“Resmimi hayal ediyorum ve sonra hayalimi boyuyorum.” — Vincent Van Gogh
Selam KalemlİK okurları! Keşfetmeye Değer ekibi olarak bu hafta rotamızı, sanatı teknolojiyle buluşturan ve İstanbul’un yeni gözde mekânlarından biri olan Dijital Deneyim Müzesi’ne çeviriyoruz. Sergi pazartesi günleri kapalı olmakla birlikte haftanın diğer günleri 10.00–18.00 saatleri arasında ziyaret edilebiliyor. Müze, Beyoğlu Sütlüce’de yer alıyor ve özellikle biz öğrenciler için ulaşımı oldukça kolay. Okulumuzun adeta “öğrenci otobüsü” diyebileceğimiz 41AT ile Bademlik durağında indikten sonra yaklaşık 10 dakikalık bir yürüyüşle müzeye ulaşabilirsiniz. Tam bilet 250 TL, öğrenci bileti ise 90 TL.
Sergi alanında Van Gogh’un hayatını ve sanat yolculuğunu anlatan bilgilendirici ekranlar, eserlerinin ortaya çıkış süreçlerini açıklayan içerikler, interaktif mini oyunlar ve tabloların müzik eşliğinde görsel bir şölene dönüştüğü deneyim alanları bulunuyor. Klasik müze gezilerinden sıkıldıysanız ya da tablolara sadece uzaktan bakmak yerine onların içine girmek istiyorsanız, bu sergi tam size göre.

Kapıdan içeri adım attığınız anda dış dünyayla bağlantınız kopuyor. Alışık olduğumuz sessiz müze atmosferinin aksine, burada ışıklar ve müzik adeta bir uyum içinde dans ediyor. Sergi, birkaç farklı deneyim alanından oluşuyor. Ana salonda yer alan 360 derece projeksiyon sistemi sayesinde duvarlar ve zemin, Van Gogh’un Yıldızlı Gece’sinden Ayçiçekleri’ne uzanan eserlerine dönüşüyor ve kendinizi bir anda tablonun içinde buluyorsunuz. Ayrıca ekstra ücretli olan VR deneyimiyle sanal gerçeklik gözlüklerini takarak Van Gogh’un yaşadığı Arles kasabasında kısa bir yolculuğa çıkmanız mümkün.

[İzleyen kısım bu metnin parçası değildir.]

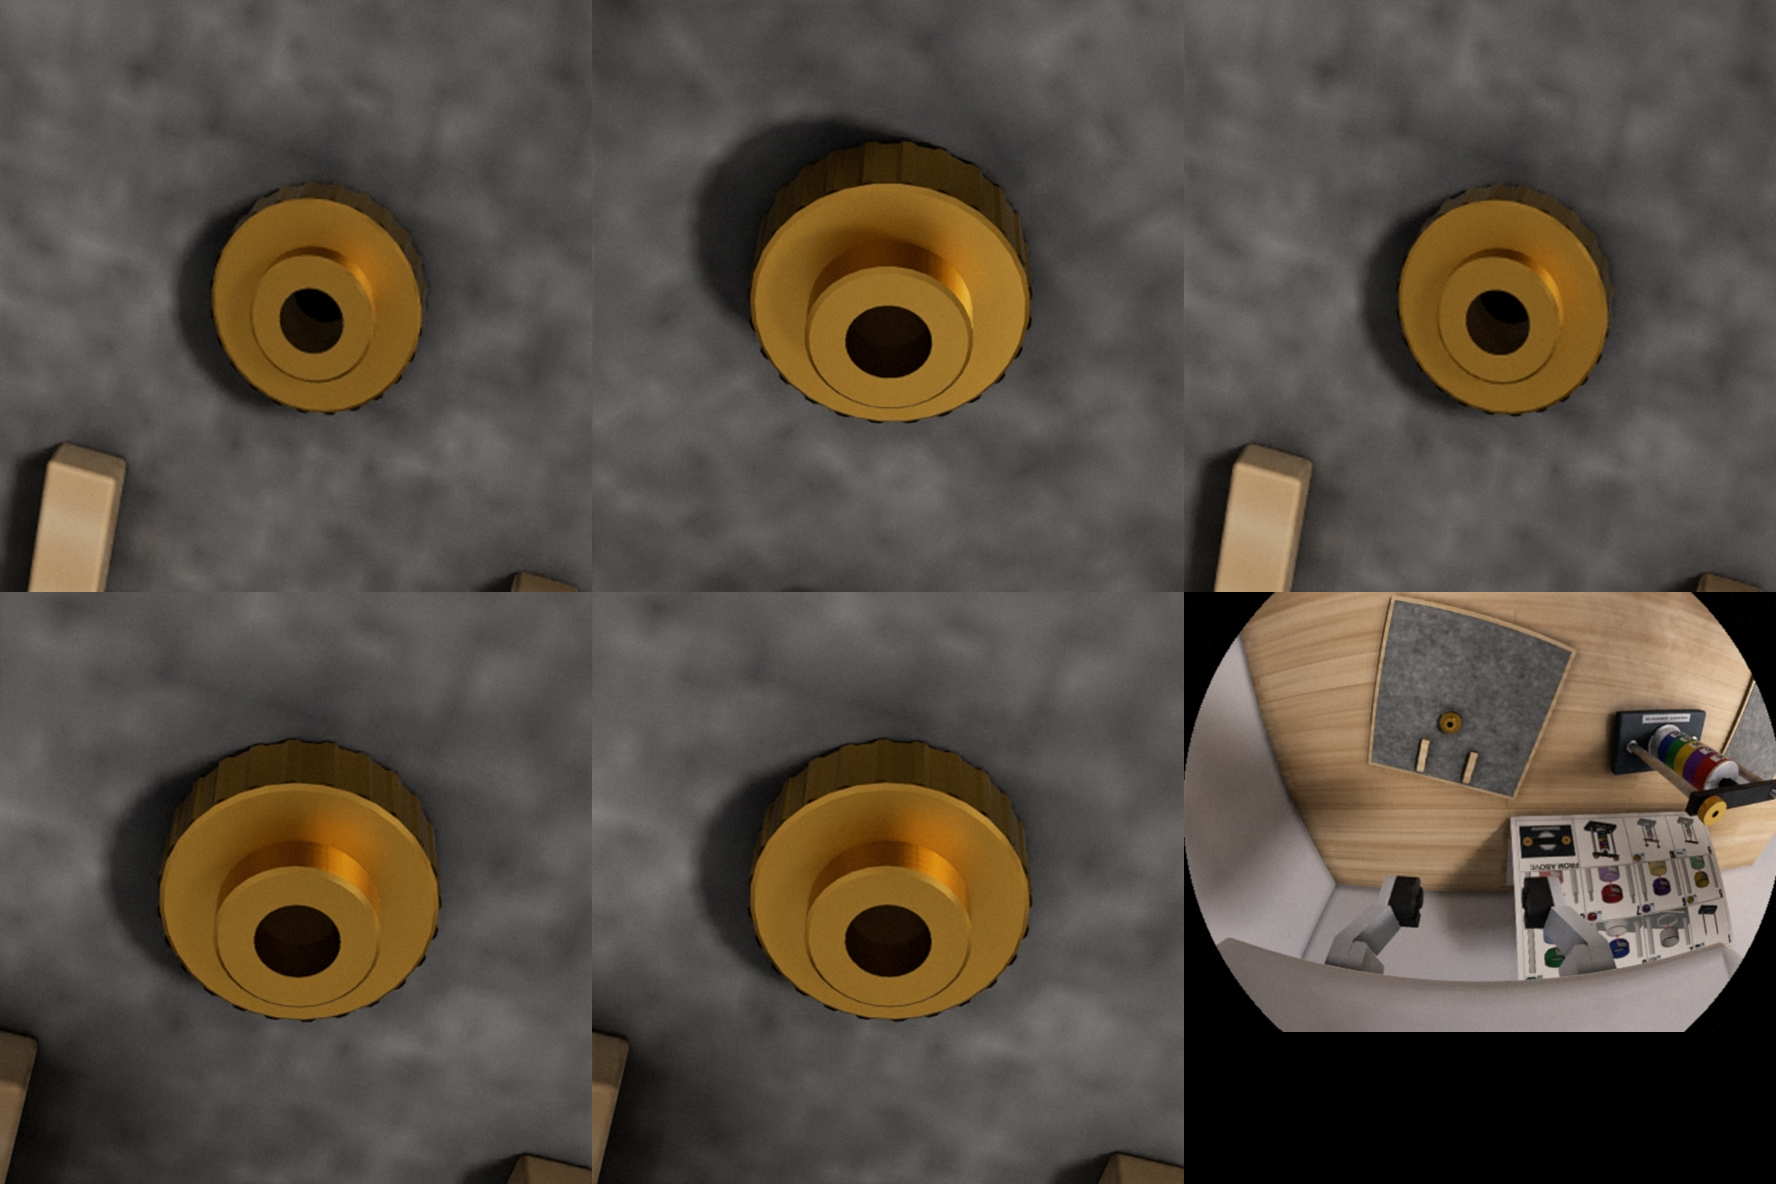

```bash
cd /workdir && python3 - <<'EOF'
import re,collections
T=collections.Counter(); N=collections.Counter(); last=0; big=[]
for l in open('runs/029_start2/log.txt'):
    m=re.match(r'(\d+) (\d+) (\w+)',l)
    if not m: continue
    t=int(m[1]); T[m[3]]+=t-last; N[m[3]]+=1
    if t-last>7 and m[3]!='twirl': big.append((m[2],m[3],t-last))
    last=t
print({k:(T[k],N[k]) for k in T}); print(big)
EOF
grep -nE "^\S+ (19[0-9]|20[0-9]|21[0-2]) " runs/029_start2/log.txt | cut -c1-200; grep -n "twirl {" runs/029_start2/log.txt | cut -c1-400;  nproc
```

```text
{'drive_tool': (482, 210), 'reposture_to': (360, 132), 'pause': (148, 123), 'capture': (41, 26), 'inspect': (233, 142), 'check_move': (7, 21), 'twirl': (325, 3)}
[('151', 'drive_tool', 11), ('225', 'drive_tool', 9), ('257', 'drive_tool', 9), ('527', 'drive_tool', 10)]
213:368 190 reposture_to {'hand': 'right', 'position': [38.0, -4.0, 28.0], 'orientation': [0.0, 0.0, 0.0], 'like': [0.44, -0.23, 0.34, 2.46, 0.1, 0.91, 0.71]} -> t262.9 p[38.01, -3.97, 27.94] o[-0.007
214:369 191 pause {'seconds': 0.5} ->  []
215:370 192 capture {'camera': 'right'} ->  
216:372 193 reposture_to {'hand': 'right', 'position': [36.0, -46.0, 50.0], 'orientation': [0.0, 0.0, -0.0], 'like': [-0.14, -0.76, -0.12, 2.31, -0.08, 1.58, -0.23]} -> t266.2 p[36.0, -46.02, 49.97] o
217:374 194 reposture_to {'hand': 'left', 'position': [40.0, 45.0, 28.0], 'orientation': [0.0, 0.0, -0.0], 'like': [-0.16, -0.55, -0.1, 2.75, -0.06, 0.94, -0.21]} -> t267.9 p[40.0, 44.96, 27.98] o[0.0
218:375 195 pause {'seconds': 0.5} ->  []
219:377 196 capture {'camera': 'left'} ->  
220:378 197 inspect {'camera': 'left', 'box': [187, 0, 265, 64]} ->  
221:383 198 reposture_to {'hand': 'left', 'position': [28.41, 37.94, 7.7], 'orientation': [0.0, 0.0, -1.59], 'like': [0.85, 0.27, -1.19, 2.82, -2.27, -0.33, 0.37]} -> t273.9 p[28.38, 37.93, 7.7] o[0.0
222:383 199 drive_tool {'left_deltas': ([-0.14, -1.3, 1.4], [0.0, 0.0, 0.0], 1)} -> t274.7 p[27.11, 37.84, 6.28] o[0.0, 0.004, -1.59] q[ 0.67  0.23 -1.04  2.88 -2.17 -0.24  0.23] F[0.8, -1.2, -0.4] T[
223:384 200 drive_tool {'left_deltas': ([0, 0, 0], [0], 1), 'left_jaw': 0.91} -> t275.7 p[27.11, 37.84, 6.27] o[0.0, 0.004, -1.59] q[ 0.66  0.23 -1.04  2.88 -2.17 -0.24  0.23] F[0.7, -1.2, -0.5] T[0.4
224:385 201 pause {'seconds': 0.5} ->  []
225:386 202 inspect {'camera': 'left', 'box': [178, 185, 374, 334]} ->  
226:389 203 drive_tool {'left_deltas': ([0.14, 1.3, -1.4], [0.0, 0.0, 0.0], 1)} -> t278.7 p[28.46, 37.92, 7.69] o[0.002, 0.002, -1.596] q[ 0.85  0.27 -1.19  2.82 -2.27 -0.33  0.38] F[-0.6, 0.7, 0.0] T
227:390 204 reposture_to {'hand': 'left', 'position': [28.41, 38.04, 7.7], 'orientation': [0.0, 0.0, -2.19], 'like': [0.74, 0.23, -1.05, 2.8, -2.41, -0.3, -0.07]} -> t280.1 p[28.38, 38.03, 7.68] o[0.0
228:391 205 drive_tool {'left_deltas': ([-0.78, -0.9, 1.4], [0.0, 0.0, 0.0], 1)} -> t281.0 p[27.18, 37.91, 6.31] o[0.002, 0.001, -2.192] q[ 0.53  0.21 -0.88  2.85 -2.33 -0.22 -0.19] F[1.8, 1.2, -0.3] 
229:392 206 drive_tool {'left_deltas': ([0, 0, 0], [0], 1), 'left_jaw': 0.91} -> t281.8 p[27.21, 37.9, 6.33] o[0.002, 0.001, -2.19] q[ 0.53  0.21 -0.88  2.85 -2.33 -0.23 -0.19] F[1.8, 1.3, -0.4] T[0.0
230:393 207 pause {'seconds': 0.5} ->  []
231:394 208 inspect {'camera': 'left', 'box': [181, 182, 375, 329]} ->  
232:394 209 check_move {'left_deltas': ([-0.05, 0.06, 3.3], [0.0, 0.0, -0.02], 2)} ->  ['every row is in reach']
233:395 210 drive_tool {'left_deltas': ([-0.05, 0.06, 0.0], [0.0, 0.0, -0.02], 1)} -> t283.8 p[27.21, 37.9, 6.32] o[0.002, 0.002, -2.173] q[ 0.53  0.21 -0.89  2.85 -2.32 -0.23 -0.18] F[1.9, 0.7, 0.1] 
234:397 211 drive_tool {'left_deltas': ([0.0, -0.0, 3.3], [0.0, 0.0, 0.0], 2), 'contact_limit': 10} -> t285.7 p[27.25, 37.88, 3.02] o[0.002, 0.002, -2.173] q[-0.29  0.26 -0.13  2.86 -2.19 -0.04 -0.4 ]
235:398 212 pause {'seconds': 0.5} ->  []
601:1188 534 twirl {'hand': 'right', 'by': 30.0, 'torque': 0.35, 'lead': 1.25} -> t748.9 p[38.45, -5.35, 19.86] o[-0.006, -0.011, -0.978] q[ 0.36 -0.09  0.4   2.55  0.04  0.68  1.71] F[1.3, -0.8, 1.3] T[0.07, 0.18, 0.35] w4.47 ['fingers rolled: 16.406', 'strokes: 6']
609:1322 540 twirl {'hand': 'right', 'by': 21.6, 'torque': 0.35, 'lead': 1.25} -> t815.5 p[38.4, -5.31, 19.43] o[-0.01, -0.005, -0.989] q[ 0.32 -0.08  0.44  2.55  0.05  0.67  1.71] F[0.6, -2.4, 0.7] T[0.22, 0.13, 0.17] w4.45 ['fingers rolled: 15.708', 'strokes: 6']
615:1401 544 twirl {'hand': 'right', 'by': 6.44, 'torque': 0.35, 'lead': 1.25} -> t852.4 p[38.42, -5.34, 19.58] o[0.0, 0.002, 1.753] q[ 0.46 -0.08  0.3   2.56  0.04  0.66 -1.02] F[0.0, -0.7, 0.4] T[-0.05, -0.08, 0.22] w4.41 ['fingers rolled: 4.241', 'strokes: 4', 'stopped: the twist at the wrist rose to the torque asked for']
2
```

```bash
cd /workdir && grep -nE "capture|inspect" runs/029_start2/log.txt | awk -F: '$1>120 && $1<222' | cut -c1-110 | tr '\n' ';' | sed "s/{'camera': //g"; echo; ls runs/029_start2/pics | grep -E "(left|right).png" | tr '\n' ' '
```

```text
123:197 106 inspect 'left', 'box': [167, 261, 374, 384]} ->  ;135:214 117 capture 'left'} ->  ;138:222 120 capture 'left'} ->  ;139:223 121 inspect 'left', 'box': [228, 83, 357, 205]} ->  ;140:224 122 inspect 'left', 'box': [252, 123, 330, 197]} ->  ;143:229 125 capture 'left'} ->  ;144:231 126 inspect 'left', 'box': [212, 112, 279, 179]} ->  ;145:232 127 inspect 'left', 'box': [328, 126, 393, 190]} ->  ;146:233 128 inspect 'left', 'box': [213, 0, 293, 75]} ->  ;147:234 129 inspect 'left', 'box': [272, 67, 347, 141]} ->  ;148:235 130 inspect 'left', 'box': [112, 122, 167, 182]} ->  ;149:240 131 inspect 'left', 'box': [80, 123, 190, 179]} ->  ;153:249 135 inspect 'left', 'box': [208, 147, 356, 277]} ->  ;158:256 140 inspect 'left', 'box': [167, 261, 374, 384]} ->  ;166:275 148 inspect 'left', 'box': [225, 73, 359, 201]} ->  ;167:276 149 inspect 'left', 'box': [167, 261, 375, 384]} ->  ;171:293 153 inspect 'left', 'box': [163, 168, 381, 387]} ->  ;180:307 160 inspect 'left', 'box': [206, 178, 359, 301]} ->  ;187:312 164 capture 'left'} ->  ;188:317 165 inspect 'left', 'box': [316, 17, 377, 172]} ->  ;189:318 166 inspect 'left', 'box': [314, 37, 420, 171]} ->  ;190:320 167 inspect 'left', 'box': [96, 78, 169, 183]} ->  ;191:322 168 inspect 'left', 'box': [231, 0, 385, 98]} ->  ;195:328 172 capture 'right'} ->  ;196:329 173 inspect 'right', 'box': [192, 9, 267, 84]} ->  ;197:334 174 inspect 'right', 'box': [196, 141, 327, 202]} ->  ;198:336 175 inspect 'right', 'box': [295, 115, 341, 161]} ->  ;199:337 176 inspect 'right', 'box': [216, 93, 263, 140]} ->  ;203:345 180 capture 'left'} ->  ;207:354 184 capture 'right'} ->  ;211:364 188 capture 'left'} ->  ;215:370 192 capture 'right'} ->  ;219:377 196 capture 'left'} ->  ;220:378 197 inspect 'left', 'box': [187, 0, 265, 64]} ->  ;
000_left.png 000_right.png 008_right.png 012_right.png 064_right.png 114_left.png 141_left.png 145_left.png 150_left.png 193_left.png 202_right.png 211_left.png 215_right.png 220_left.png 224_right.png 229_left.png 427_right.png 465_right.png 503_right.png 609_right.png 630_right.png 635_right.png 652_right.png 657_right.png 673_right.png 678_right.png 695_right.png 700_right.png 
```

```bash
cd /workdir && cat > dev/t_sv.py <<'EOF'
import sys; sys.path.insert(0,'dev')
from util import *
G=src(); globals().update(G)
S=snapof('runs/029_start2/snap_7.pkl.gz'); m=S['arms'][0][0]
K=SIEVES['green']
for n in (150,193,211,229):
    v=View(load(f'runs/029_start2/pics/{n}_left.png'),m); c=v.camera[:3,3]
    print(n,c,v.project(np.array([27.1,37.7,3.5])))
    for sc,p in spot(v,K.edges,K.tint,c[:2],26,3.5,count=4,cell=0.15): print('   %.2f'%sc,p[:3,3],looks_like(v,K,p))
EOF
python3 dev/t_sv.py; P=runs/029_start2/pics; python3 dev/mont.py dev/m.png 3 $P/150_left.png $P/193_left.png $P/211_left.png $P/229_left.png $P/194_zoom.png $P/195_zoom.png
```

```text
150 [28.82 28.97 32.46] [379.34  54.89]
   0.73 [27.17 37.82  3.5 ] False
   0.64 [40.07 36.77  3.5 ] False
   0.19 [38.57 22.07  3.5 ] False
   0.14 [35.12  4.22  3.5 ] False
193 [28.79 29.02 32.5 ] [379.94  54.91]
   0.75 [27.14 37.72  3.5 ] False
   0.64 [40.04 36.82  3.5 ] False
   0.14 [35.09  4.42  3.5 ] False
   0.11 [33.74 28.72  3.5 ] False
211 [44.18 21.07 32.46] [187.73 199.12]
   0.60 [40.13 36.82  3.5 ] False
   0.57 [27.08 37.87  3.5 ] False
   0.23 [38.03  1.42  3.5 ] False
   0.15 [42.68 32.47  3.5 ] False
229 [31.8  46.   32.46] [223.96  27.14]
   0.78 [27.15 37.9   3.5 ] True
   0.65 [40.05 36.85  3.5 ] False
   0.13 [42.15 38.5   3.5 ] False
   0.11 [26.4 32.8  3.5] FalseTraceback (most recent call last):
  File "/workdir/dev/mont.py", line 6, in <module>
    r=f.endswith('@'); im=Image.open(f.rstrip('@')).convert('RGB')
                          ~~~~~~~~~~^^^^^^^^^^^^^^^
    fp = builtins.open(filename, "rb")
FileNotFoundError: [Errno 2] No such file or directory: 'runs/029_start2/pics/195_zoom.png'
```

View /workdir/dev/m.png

Bu alanın ardından, mavi ışıklarla donatılmış bir koridor sizi karşılıyor. Koridorun sonunda, müzik eşliğinde tüm tabloların görsel efektlerle bütün odayı kapladığı etkileyici bir alan yer alıyor. Işıklandırmalar, seslendirmeler ve görsel geçişler izleyiciyi adeta başka bir dünyaya taşıyor. Sergide bu deneyime benzer bir oda daha bulunuyor ancak bu alan daha parlak ışıklandırmalara sahip olduğu için ışığa duyarlılığı olan ziyaretçiler girişte uyarılıyor.

Bizce müzenin en keyifli ve büyüleyici kısmı, ana salonda oturup projeksiyonlarla yansıtılan eserleri uzun uzun izlemekti. Sanat tarihine ilgi duyuyor ve teknolojik deneyimleri seviyorsanız, Dijital Deneyim Müzesi’ni mutlaka keşif listenize ekleyin. Bir sonraki keşif durağımızda görüşmek üzere, sanatla kalın.